Effective decision making to allocate public funds for energy technology research, development, and demonstration (R&D) requires considering alternative investment opportunities that can have large but highly uncertain returns and a multitude of positive or negative interactions. This paper proposes and implements a method to support R&D decisions that propagates uncertainty through an economic model to estimate the benefits of an R&D portfolio, accounting for innovation spillovers and technology substitution and complementarity. The proposed method improves on the existing literature by: (a) using estimates of the impact of R&D investments from one of the most comprehensive sets of expert elicitations on this topic to date; (b) using a detailed energy-economic model to estimate evaluation metrics relevant to an energy R&D portfolio: e.g., system benefits, technology diffusion, and uncertainty around outcomes; and (c) using a novel sampling and optimization strategy to calculate optimal R&D portfolios. This design is used to estimate an optimal energy R&D portfolio that maximizes the net economic benefits under an R&D budget constraint. Results parameterized based on expert elicitations conducted in 2009-2011 in the United States provide indicative results that show: (1) an expert-recommended portfolio in 2030, relative to the BAU portfolio, can reduce carbon dioxide emissions by 46 million tonnes, increase economic surplus by $29 billion, and increase renewable energy generation by 39 TWh; (2) uncertainty around the estimates of R&D benefits is large and overall uncertainty increases with greater investment levels; (3) a 10-fold expansion from 2012 levels in the annual R&D budget for utility-scale energy storage, bioenergy, advanced vehicles, fossil energy, nuclear energy, and solar photovoltaic technologies can be justified by returns to economic surplus; (4) the greatest returns to public R&D investment are in energy storage and solar photovoltaics; and (5) the current allocation of energy R&D funds is very different from optimal portfolios.
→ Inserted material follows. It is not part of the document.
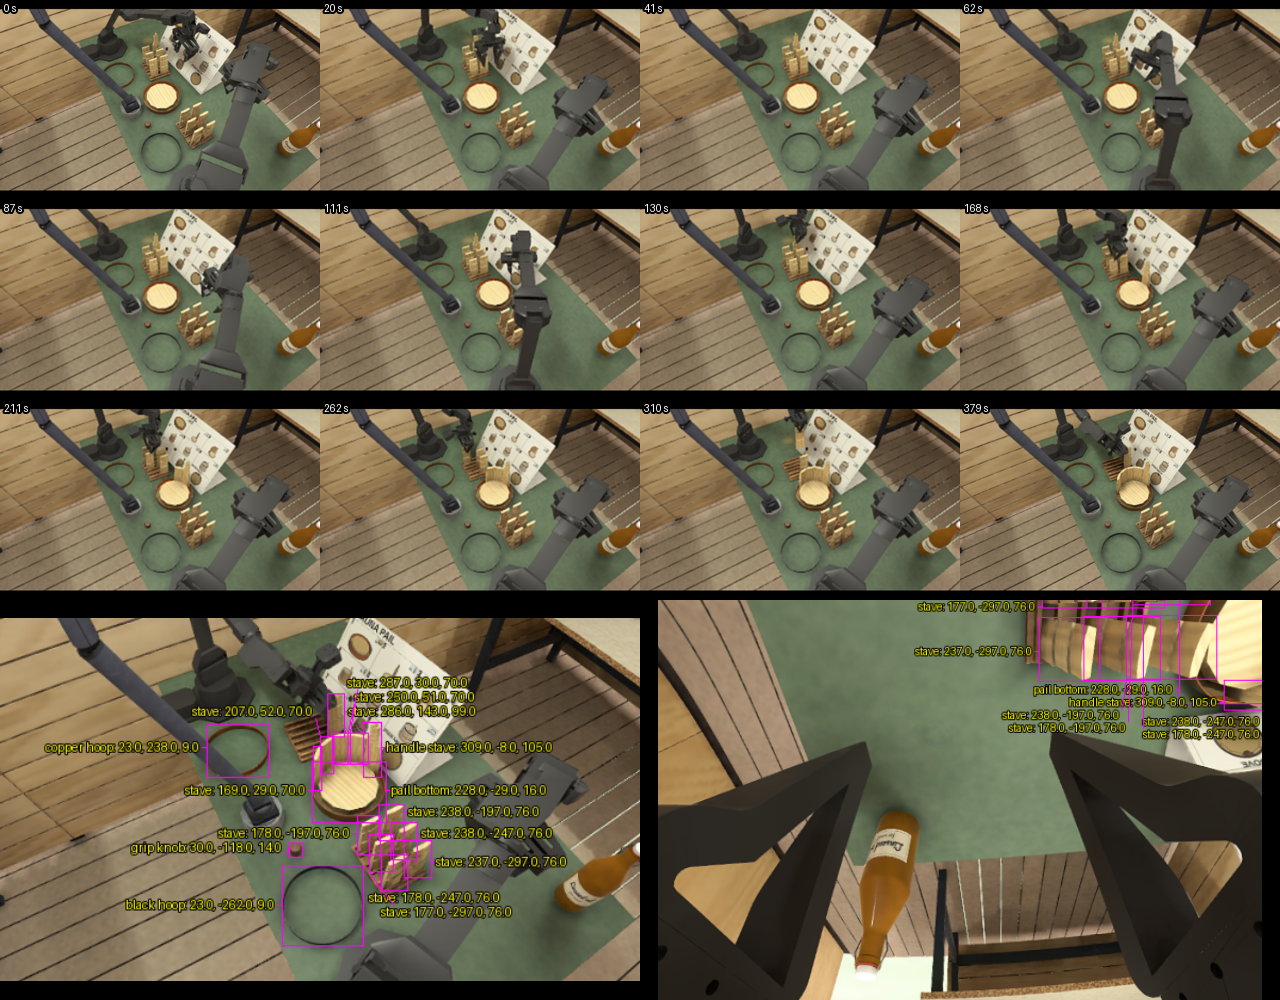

Taken together, these results demonstrate the utility of applying new methods to improve the cost-effectiveness and environmental performance in a deliberative approach to energy R&D portfolio decision making.

Suggested Citation

  • Chan, G. & Anadon, L-D., 2016. "Improving Decision Making for Public R&D Investment in Energy: Utilizing Expert Elicitation in Parametric Models," Cambridge Working Papers in Economics 1682, Faculty of Economics, University of Cambridge.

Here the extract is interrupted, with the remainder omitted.